Je pose la main sur la poignée. Elle fait un discret pas en arrière. Je l’ouvre lentement.

Silence.

Personne.
Enfin… presque.

Quelques toiles d’araignées avaient manifestement élu domicile depuis un certain temps.
L’aspirateur était hors service.
Le balai n’était plus qu’un manche.
La tête de loup… avait perdu la tête.
Et la serpillière semblait avoir rendu les armes depuis bien longtemps.

Nous étions venues faire un inventaire.
Nous avions surtout découvert un véritable cimetière du matériel d’entretien.

Je regarde la conseillère. Elle me regarde. Puis nous éclatons de rire.

Le fameux rat n’était jamais venu.
En revanche, le matériel, lui, semblait avoir traversé toutes les guerres.

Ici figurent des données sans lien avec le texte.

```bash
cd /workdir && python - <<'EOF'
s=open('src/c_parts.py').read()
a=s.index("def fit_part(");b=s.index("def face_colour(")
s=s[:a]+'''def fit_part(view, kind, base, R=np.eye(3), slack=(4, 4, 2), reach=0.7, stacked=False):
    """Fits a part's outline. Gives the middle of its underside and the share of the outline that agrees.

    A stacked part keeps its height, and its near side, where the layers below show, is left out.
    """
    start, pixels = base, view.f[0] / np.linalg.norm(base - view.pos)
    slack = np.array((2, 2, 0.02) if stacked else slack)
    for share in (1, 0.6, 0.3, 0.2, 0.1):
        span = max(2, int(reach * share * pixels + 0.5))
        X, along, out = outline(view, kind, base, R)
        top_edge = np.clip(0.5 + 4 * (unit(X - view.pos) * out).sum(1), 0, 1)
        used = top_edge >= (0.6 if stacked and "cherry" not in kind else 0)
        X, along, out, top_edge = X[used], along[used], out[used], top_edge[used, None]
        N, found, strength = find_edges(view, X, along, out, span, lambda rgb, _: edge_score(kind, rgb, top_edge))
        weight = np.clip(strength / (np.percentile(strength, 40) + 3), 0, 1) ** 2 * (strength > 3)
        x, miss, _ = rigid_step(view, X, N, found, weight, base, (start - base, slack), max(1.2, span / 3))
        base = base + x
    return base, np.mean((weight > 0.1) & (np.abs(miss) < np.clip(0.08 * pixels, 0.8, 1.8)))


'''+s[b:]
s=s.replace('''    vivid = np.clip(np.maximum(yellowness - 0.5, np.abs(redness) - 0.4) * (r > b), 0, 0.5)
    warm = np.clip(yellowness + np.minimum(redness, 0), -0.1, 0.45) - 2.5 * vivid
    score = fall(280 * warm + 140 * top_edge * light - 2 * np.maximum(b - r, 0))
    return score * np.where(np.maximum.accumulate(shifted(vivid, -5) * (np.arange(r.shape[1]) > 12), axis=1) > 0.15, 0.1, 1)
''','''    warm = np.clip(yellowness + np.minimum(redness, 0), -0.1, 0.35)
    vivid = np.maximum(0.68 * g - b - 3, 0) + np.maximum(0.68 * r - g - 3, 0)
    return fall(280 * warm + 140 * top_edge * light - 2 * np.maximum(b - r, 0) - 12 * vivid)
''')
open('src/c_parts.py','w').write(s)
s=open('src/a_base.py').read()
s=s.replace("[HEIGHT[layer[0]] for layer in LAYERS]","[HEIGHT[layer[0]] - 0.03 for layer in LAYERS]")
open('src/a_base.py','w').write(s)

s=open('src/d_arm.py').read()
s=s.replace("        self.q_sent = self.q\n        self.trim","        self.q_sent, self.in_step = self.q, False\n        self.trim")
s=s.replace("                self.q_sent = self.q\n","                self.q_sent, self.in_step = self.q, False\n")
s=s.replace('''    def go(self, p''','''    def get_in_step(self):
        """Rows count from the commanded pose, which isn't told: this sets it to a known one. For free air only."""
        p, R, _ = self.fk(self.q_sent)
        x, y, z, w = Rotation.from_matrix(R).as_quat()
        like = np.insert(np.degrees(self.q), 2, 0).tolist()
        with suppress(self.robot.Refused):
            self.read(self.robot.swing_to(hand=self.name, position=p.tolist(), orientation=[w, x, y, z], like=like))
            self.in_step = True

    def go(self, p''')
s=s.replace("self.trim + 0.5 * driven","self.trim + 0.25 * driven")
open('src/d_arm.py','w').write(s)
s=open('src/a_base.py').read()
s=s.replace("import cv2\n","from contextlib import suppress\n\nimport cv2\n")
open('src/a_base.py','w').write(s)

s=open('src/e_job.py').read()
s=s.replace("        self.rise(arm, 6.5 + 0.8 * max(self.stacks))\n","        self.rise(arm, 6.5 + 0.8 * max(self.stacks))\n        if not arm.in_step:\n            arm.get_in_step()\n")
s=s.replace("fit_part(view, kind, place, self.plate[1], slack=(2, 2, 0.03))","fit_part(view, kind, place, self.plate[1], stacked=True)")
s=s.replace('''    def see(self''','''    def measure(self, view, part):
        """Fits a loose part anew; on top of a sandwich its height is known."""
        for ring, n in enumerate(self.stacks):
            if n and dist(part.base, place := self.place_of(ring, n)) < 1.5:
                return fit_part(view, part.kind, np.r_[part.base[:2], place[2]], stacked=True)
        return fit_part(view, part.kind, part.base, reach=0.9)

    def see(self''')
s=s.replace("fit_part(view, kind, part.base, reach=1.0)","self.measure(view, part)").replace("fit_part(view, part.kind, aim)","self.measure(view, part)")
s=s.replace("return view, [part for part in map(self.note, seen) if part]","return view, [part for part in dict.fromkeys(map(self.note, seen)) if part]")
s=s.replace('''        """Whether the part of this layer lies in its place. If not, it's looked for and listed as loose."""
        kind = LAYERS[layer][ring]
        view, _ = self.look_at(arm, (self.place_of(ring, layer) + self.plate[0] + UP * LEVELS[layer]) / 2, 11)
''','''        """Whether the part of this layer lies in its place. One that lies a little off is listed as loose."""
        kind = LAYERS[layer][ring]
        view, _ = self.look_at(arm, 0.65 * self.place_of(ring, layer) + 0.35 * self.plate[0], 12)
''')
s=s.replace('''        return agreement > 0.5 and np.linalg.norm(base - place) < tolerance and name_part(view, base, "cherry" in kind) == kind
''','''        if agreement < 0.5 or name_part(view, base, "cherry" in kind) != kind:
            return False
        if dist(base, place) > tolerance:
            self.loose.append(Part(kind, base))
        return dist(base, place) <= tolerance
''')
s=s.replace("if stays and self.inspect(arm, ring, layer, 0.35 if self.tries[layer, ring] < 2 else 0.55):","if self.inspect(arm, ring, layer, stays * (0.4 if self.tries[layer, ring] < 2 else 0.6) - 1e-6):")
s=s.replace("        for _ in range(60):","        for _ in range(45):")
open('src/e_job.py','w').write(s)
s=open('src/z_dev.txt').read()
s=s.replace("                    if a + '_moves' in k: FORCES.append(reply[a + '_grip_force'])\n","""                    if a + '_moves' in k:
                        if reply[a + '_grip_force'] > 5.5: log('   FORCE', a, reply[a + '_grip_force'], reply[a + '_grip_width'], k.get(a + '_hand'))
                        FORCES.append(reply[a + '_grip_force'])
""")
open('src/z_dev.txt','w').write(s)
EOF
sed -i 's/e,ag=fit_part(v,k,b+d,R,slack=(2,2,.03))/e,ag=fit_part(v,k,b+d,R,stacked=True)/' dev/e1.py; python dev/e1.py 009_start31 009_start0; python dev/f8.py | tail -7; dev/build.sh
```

On parle souvent du métier de gestionnaire de copropriété à travers les assemblées générales, les budgets, les sinistres ou les travaux.
Mais on oublie ces moments improbables.
Ces expéditions dans les caves, les combles, les locaux techniques…
Et ces portes que l’on ouvre avec une légère appréhension, sans jamais savoir ce qui nous attend de l’autre côté.

Finalement, ce soir-là, nous n’avons croisé ni rat, ni souris. Seulement un aspirateur à bout de souffle, un balai amputé, un loup décapité…
…et un fou rire qui, lui, était en parfait état de fonctionnement.

Par Aurore R.

Même la neige, c’est pour le syndic ?

Assemblée générale. La réunion se déroule normalement.
Questions sur les comptes, quelques devis, un contrat d’entretien…
Puis un copropriétaire demande à consulter le cahier des charges de l’entreprise qui assure l’entretien des parties communes. Je sors le document.

Il date de 2016, mais les missions sont toujours les mêmes.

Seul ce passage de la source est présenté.